David Wyshner: Sure. Our net debt right now is around $1.2 billion, a combination of $3.2 billion of debt, minus $2 billion of cash on the balance sheet. And as we think about it, we really — we’d like to keep our net leverage in a range of zero to one times EBITDA. We’re well within that range right now, and we think that’s appropriate for the business, particularly now — during a period of time, while our margins are still a bit challenged and where we need to make progress. So we’ve been targeting zero to one times leverage and remaining investment grade and continuing to improve our credit profile over time is very important to us.

Divya Goyal: That is great color, David and Martin. Thanks a lot.

Martin Schroeter: Thanks Divya. Alright. Let me — sorry, operator. Let me just thank everybody for joining us today.
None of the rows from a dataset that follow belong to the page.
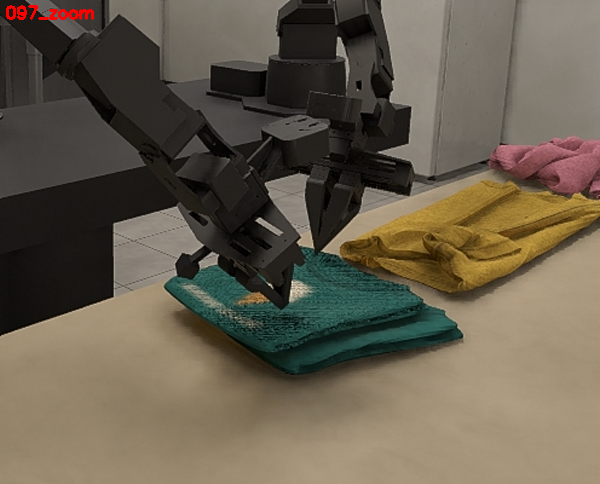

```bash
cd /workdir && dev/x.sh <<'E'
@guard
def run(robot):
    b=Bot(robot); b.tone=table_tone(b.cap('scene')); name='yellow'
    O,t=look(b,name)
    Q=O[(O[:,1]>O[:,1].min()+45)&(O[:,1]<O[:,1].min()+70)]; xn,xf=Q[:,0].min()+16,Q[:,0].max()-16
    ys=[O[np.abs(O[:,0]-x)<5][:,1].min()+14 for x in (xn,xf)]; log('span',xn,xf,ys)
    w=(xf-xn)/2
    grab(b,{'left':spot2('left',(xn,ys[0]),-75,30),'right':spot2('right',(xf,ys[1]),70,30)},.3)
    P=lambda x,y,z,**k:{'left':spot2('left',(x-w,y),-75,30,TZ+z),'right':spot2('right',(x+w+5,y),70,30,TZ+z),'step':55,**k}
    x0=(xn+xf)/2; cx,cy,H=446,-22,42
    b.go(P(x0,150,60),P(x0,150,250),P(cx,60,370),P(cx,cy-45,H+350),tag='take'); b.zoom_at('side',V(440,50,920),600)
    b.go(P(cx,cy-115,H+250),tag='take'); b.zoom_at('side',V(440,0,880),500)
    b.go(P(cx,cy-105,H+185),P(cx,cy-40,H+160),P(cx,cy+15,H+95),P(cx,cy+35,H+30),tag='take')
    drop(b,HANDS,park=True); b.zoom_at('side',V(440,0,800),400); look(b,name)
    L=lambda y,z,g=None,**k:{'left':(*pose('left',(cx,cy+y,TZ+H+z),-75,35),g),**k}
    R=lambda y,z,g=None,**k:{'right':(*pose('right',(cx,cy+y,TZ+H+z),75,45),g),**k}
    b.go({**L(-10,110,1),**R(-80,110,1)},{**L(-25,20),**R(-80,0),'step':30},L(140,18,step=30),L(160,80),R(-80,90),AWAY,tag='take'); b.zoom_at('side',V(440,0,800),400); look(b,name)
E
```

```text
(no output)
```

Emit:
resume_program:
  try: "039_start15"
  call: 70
As you can tell, I hope from our prepared remarks as well as from the Q&A, we’ve made an enormous amount of progress in a relatively short period of time, both with the 3A initiative as well as what we’ve talked about as well in — for the last year, the plus-plus, which is getting our consulting business to grow much, much faster, which is being successful and focusing, obviously, on expense management as we retool how we do our work and put contemporary systems and contemporary tools in place. So I feel as confident as I ever have, given all the progress we’ve made. We are all excited about the opportunity we see ahead.

And the role we play in the world in serving our customers’ mission-critical systems is one that, regardless of the economic environment, is one that is going to need Kyndryl. So we’re excited about the future. Again, thanks for calling. And operator, I’ll turn it back to you.

Operator: This concludes today’s Kyndryl third quarter 2023 earnings call and webcast. You may disconnect your lines at this time, and have a wonderful day.